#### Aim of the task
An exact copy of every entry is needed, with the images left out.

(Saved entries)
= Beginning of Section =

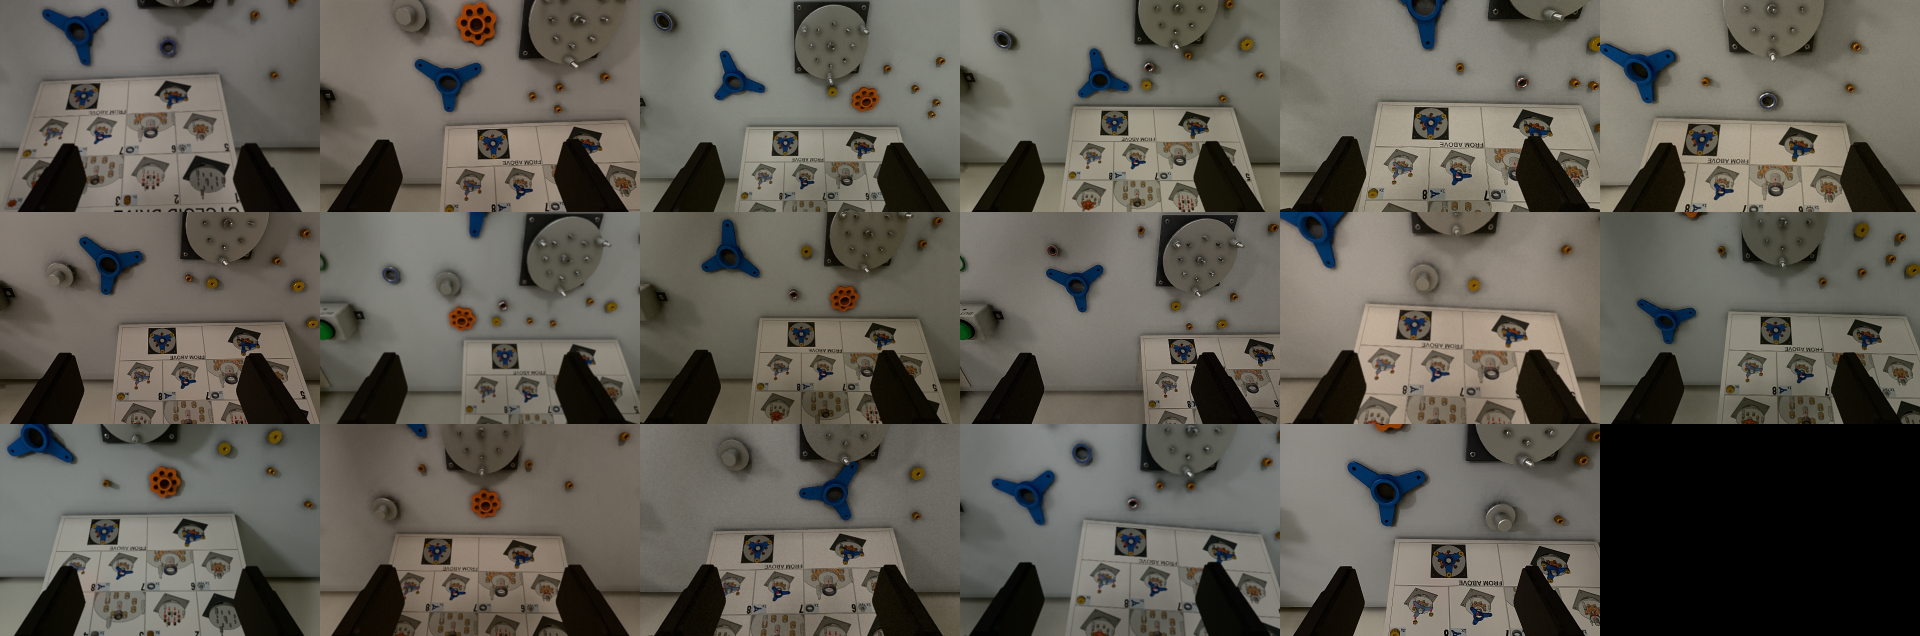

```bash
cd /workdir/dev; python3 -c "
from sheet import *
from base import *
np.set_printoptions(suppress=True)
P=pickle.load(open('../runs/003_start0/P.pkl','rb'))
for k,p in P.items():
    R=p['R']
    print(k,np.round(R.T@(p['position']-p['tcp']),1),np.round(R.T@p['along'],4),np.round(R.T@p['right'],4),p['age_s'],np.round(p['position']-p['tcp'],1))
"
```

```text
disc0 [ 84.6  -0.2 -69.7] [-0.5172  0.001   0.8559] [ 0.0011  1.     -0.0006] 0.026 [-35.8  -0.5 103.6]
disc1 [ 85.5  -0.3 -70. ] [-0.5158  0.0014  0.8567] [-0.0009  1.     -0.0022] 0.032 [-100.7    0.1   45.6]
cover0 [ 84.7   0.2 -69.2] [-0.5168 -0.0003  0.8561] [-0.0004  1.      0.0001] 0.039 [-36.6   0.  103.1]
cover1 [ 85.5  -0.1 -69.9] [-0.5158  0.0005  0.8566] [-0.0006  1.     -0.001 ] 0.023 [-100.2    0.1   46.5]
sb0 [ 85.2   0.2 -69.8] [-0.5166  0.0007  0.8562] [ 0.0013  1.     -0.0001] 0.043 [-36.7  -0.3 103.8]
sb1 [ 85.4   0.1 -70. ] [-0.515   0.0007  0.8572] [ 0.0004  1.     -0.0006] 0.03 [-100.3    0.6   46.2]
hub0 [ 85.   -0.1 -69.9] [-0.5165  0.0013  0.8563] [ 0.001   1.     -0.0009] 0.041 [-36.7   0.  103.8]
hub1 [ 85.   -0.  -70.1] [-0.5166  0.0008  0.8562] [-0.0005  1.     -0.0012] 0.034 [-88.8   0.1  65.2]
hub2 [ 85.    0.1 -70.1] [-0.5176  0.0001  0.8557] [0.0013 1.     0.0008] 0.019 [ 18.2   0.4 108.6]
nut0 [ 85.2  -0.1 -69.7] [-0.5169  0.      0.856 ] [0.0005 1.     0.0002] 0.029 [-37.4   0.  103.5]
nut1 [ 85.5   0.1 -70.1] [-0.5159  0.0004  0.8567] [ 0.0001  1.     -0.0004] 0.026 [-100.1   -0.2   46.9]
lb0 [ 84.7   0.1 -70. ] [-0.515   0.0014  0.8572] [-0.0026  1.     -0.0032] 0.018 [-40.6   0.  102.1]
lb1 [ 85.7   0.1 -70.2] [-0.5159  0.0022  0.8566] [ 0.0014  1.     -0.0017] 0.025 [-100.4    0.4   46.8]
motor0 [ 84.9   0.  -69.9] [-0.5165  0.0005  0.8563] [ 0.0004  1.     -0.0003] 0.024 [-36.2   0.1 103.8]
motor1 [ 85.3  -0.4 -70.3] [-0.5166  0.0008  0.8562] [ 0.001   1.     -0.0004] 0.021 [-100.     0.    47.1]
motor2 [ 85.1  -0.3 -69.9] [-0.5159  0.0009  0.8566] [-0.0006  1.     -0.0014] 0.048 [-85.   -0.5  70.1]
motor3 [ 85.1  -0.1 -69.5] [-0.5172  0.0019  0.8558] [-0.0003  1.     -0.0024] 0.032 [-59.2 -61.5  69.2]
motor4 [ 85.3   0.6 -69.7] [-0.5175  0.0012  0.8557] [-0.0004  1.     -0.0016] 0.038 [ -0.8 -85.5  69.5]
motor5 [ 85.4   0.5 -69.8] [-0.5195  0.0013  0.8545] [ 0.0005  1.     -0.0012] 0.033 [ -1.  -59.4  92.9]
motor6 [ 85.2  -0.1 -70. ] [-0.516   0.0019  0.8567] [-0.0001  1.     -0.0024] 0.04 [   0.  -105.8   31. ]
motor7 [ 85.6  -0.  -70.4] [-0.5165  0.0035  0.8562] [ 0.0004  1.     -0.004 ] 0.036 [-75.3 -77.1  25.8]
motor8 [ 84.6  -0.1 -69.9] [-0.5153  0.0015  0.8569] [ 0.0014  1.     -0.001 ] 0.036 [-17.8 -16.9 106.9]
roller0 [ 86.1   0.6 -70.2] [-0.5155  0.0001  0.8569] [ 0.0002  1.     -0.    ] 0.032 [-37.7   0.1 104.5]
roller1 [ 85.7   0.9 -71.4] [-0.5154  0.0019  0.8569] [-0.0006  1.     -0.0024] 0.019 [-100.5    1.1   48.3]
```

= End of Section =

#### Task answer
```bash
cd /workdir/dev; python3 -c "
from sheet import *
from base import *
np.set_printoptions(suppress=True)
P=pickle.load(open('../runs/003_start0/P.pkl','rb'))
for k,p in P.items():
    R=p['R']
    print(k,np.round(R.T@(p['position']-p['tcp']),1),np.round(R.T@p['along'],4),np.round(R.T@p['right'],4),p['age_s'],np.round(p['position']-p['tcp'],1))
"
```

```text
disc0 [ 84.6  -0.2 -69.7] [-0.5172  0.001   0.8559] [ 0.0011  1.     -0.0006] 0.026 [-35.8  -0.5 103.6]
disc1 [ 85.5  -0.3 -70. ] [-0.5158  0.0014  0.8567] [-0.0009  1.     -0.0022] 0.032 [-100.7    0.1   45.6]
cover0 [ 84.7   0.2 -69.2] [-0.5168 -0.0003  0.8561] [-0.0004  1.      0.0001] 0.039 [-36.6   0.  103.1]
cover1 [ 85.5  -0.1 -69.9] [-0.5158  0.0005  0.8566] [-0.0006  1.     -0.001 ] 0.023 [-100.2    0.1   46.5]
sb0 [ 85.2   0.2 -69.8] [-0.5166  0.0007  0.8562] [ 0.0013  1.     -0.0001] 0.043 [-36.7  -0.3 103.8]
sb1 [ 85.4   0.1 -70. ] [-0.515   0.0007  0.8572] [ 0.0004  1.     -0.0006] 0.03 [-100.3    0.6   46.2]
hub0 [ 85.   -0.1 -69.9] [-0.5165  0.0013  0.8563] [ 0.001   1.     -0.0009] 0.041 [-36.7   0.  103.8]
hub1 [ 85.   -0.  -70.1] [-0.5166  0.0008  0.8562] [-0.0005  1.     -0.0012] 0.034 [-88.8   0.1  65.2]
hub2 [ 85.    0.1 -70.1] [-0.5176  0.0001  0.8557] [0.0013 1.     0.0008] 0.019 [ 18.2   0.4 108.6]
nut0 [ 85.2  -0.1 -69.7] [-0.5169  0.      0.856 ] [0.0005 1.     0.0002] 0.029 [-37.4   0.  103.5]
nut1 [ 85.5   0.1 -70.1] [-0.5159  0.0004  0.8567] [ 0.0001  1.     -0.0004] 0.026 [-100.1   -0.2   46.9]
lb0 [ 84.7   0.1 -70. ] [-0.515   0.0014  0.8572] [-0.0026  1.     -0.0032] 0.018 [-40.6   0.  102.1]
lb1 [ 85.7   0.1 -70.2] [-0.5159  0.0022  0.8566] [ 0.0014  1.     -0.0017] 0.025 [-100.4    0.4   46.8]
motor0 [ 84.9   0.  -69.9] [-0.5165  0.0005  0.8563] [ 0.0004  1.     -0.0003] 0.024 [-36.2   0.1 103.8]
motor1 [ 85.3  -0.4 -70.3] [-0.5166  0.0008  0.8562] [ 0.001   1.     -0.0004] 0.021 [-100.     0.    47.1]
motor2 [ 85.1  -0.3 -69.9] [-0.5159  0.0009  0.8566] [-0.0006  1.     -0.0014] 0.048 [-85.   -0.5  70.1]
motor3 [ 85.1  -0.1 -69.5] [-0.5172  0.0019  0.8558] [-0.0003  1.     -0.0024] 0.032 [-59.2 -61.5  69.2]
motor4 [ 85.3   0.6 -69.7] [-0.5175  0.0012  0.8557] [-0.0004  1.     -0.0016] 0.038 [ -0.8 -85.5  69.5]
motor5 [ 85.4   0.5 -69.8] [-0.5195  0.0013  0.8545] [ 0.0005  1.     -0.0012] 0.033 [ -1.  -59.4  92.9]
motor6 [ 85.2  -0.1 -70. ] [-0.516   0.0019  0.8567] [-0.0001  1.     -0.0024] 0.04 [   0.  -105.8   31. ]
motor7 [ 85.6  -0.  -70.4] [-0.5165  0.0035  0.8562] [ 0.0004  1.     -0.004 ] 0.036 [-75.3 -77.1  25.8]
motor8 [ 84.6  -0.1 -69.9] [-0.5153  0.0015  0.8569] [ 0.0014  1.     -0.001 ] 0.036 [-17.8 -16.9 106.9]
roller0 [ 86.1   0.6 -70.2] [-0.5155  0.0001  0.8569] [ 0.0002  1.     -0.    ] 0.032 [-37.7   0.1 104.5]
roller1 [ 85.7   0.9 -71.4] [-0.5154  0.0019  0.8569] [-0.0006  1.     -0.0024] 0.019 [-100.5    1.1   48.3]
```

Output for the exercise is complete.